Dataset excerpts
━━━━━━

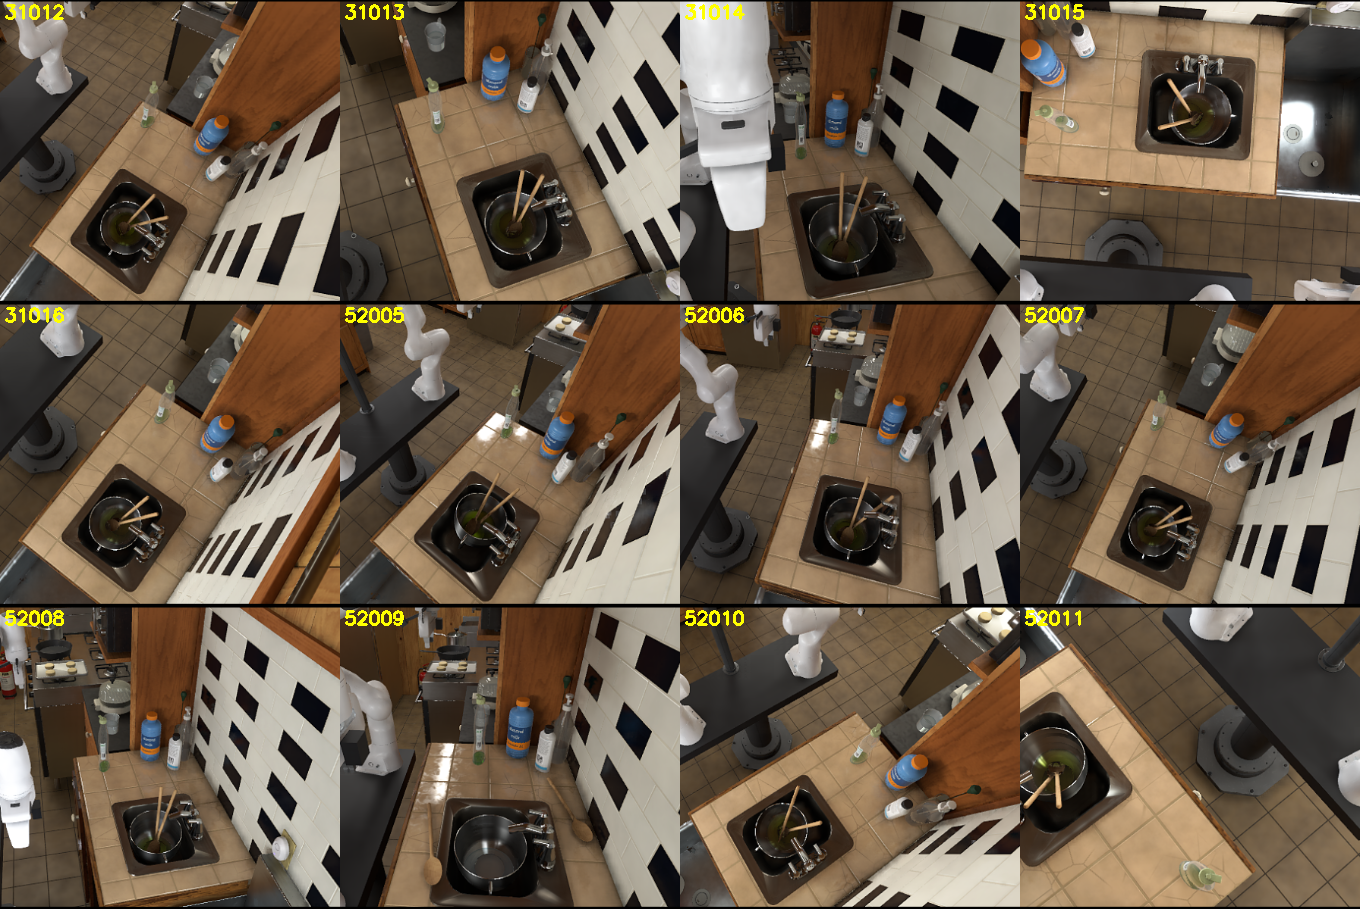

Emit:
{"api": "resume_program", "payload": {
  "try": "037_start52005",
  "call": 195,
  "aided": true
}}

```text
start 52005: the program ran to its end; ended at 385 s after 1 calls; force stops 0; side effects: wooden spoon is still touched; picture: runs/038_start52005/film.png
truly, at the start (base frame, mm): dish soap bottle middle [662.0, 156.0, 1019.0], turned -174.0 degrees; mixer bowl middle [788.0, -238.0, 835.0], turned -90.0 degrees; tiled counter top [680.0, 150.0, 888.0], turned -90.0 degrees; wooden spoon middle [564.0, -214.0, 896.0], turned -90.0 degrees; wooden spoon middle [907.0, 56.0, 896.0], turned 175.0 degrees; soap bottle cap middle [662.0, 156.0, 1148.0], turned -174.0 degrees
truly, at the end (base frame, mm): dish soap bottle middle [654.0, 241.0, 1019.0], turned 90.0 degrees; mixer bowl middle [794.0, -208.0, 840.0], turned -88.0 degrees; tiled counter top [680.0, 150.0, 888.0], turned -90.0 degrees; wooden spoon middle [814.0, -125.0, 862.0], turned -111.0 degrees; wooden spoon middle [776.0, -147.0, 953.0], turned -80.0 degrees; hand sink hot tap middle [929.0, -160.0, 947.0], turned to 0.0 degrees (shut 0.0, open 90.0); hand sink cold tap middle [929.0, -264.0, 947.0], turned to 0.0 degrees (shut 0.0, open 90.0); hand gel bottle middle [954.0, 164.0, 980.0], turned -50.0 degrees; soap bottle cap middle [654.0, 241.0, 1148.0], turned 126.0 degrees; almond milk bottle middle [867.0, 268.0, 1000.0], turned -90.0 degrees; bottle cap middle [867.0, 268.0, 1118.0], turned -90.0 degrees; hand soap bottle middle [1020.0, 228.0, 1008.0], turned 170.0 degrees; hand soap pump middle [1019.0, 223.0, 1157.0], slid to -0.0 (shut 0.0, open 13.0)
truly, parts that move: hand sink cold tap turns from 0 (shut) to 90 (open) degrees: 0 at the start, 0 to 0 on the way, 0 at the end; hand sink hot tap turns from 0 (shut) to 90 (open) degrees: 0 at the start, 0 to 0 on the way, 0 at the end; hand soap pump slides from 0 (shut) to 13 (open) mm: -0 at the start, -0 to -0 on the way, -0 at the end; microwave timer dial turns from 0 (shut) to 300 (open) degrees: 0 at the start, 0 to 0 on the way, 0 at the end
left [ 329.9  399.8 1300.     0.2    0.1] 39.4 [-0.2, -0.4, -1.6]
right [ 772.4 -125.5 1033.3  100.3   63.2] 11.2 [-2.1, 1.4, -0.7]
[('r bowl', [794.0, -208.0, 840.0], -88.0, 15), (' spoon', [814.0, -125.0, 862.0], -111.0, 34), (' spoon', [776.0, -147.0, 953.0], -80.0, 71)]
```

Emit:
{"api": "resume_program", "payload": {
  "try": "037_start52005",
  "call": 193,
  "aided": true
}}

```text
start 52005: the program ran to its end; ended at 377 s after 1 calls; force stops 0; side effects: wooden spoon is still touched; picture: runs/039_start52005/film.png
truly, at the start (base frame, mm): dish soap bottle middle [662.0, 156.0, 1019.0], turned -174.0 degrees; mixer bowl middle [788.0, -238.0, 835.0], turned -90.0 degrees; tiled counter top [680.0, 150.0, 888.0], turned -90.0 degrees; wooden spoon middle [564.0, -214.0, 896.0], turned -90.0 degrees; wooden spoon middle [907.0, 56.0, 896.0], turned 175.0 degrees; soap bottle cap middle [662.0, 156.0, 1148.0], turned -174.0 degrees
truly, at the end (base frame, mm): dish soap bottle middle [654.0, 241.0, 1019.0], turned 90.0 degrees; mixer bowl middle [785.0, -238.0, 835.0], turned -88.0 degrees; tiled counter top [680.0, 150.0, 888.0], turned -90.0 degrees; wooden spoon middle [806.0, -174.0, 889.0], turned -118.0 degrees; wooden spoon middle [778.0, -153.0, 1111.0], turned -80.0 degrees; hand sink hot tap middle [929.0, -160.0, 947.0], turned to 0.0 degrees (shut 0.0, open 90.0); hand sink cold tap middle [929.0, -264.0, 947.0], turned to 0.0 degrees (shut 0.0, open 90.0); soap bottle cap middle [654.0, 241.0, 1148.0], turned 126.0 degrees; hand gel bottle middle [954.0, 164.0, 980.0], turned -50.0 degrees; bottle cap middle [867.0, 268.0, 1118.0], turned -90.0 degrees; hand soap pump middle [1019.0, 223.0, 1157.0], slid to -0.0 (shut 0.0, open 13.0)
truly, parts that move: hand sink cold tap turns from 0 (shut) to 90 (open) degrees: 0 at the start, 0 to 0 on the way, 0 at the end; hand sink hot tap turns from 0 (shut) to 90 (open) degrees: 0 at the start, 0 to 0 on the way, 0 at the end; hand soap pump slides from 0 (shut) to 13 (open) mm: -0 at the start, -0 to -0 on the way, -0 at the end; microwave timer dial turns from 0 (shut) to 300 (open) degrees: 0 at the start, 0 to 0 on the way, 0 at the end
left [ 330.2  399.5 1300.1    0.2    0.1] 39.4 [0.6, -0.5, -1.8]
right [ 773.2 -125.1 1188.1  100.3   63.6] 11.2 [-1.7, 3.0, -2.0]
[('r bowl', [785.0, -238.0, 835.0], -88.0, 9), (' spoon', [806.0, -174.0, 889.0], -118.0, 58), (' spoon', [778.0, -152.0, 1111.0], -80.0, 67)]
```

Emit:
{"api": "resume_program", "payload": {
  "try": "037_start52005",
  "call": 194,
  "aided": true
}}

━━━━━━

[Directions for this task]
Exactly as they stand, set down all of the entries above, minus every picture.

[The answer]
Emit:
{"api": "resume_program", "payload": {
  "try": "037_start52005",
  "call": 195,
  "aided": true
}}

```text
start 52005: the program ran to its end; ended at 385 s after 1 calls; force stops 0; side effects: wooden spoon is still touched; picture: runs/038_start52005/film.png
truly, at the start (base frame, mm): dish soap bottle middle [662.0, 156.0, 1019.0], turned -174.0 degrees; mixer bowl middle [788.0, -238.0, 835.0], turned -90.0 degrees; tiled counter top [680.0, 150.0, 888.0], turned -90.0 degrees; wooden spoon middle [564.0, -214.0, 896.0], turned -90.0 degrees; wooden spoon middle [907.0, 56.0, 896.0], turned 175.0 degrees; soap bottle cap middle [662.0, 156.0, 1148.0], turned -174.0 degrees
truly, at the end (base frame, mm): dish soap bottle middle [654.0, 241.0, 1019.0], turned 90.0 degrees; mixer bowl middle [794.0, -208.0, 840.0], turned -88.0 degrees; tiled counter top [680.0, 150.0, 888.0], turned -90.0 degrees; wooden spoon middle [814.0, -125.0, 862.0], turned -111.0 degrees; wooden spoon middle [776.0, -147.0, 953.0], turned -80.0 degrees; hand sink hot tap middle [929.0, -160.0, 947.0], turned to 0.0 degrees (shut 0.0, open 90.0); hand sink cold tap middle [929.0, -264.0, 947.0], turned to 0.0 degrees (shut 0.0, open 90.0); hand gel bottle middle [954.0, 164.0, 980.0], turned -50.0 degrees; soap bottle cap middle [654.0, 241.0, 1148.0], turned 126.0 degrees; almond milk bottle middle [867.0, 268.0, 1000.0], turned -90.0 degrees; bottle cap middle [867.0, 268.0, 1118.0], turned -90.0 degrees; hand soap bottle middle [1020.0, 228.0, 1008.0], turned 170.0 degrees; hand soap pump middle [1019.0, 223.0, 1157.0], slid to -0.0 (shut 0.0, open 13.0)
truly, parts that move: hand sink cold tap turns from 0 (shut) to 90 (open) degrees: 0 at the start, 0 to 0 on the way, 0 at the end; hand sink hot tap turns from 0 (shut) to 90 (open) degrees: 0 at the start, 0 to 0 on the way, 0 at the end; hand soap pump slides from 0 (shut) to 13 (open) mm: -0 at the start, -0 to -0 on the way, -0 at the end; microwave timer dial turns from 0 (shut) to 300 (open) degrees: 0 at the start, 0 to 0 on the way, 0 at the end
left [ 329.9  399.8 1300.     0.2    0.1] 39.4 [-0.2, -0.4, -1.6]
right [ 772.4 -125.5 1033.3  100.3   63.2] 11.2 [-2.1, 1.4, -0.7]
[('r bowl', [794.0, -208.0, 840.0], -88.0, 15), (' spoon', [814.0, -125.0, 862.0], -111.0, 34), (' spoon', [776.0, -147.0, 953.0], -80.0, 71)]
```

Emit:
{"api": "resume_program", "payload": {
  "try": "037_start52005",
  "call": 193,
  "aided": true
}}

```text
start 52005: the program ran to its end; ended at 377 s after 1 calls; force stops 0; side effects: wooden spoon is still touched; picture: runs/039_start52005/film.png
truly, at the start (base frame, mm): dish soap bottle middle [662.0, 156.0, 1019.0], turned -174.0 degrees; mixer bowl middle [788.0, -238.0, 835.0], turned -90.0 degrees; tiled counter top [680.0, 150.0, 888.0], turned -90.0 degrees; wooden spoon middle [564.0, -214.0, 896.0], turned -90.0 degrees; wooden spoon middle [907.0, 56.0, 896.0], turned 175.0 degrees; soap bottle cap middle [662.0, 156.0, 1148.0], turned -174.0 degrees
truly, at the end (base frame, mm): dish soap bottle middle [654.0, 241.0, 1019.0], turned 90.0 degrees; mixer bowl middle [785.0, -238.0, 835.0], turned -88.0 degrees; tiled counter top [680.0, 150.0, 888.0], turned -90.0 degrees; wooden spoon middle [806.0, -174.0, 889.0], turned -118.0 degrees; wooden spoon middle [778.0, -153.0, 1111.0], turned -80.0 degrees; hand sink hot tap middle [929.0, -160.0, 947.0], turned to 0.0 degrees (shut 0.0, open 90.0); hand sink cold tap middle [929.0, -264.0, 947.0], turned to 0.0 degrees (shut 0.0, open 90.0); soap bottle cap middle [654.0, 241.0, 1148.0], turned 126.0 degrees; hand gel bottle middle [954.0, 164.0, 980.0], turned -50.0 degrees; bottle cap middle [867.0, 268.0, 1118.0], turned -90.0 degrees; hand soap pump middle [1019.0, 223.0, 1157.0], slid to -0.0 (shut 0.0, open 13.0)
truly, parts that move: hand sink cold tap turns from 0 (shut) to 90 (open) degrees: 0 at the start, 0 to 0 on the way, 0 at the end; hand sink hot tap turns from 0 (shut) to 90 (open) degrees: 0 at the start, 0 to 0 on the way, 0 at the end; hand soap pump slides from 0 (shut) to 13 (open) mm: -0 at the start, -0 to -0 on the way, -0 at the end; microwave timer dial turns from 0 (shut) to 300 (open) degrees: 0 at the start, 0 to 0 on the way, 0 at the end
left [ 330.2  399.5 1300.1    0.2    0.1] 39.4 [0.6, -0.5, -1.8]
right [ 773.2 -125.1 1188.1  100.3   63.6] 11.2 [-1.7, 3.0, -2.0]
[('r bowl', [785.0, -238.0, 835.0], -88.0, 9), (' spoon', [806.0, -174.0, 889.0], -118.0, 58), (' spoon', [778.0, -152.0, 1111.0], -80.0, 67)]
```

Emit:
{"api": "resume_program", "payload": {
  "try": "037_start52005",
  "call": 194,
  "aided": true
}}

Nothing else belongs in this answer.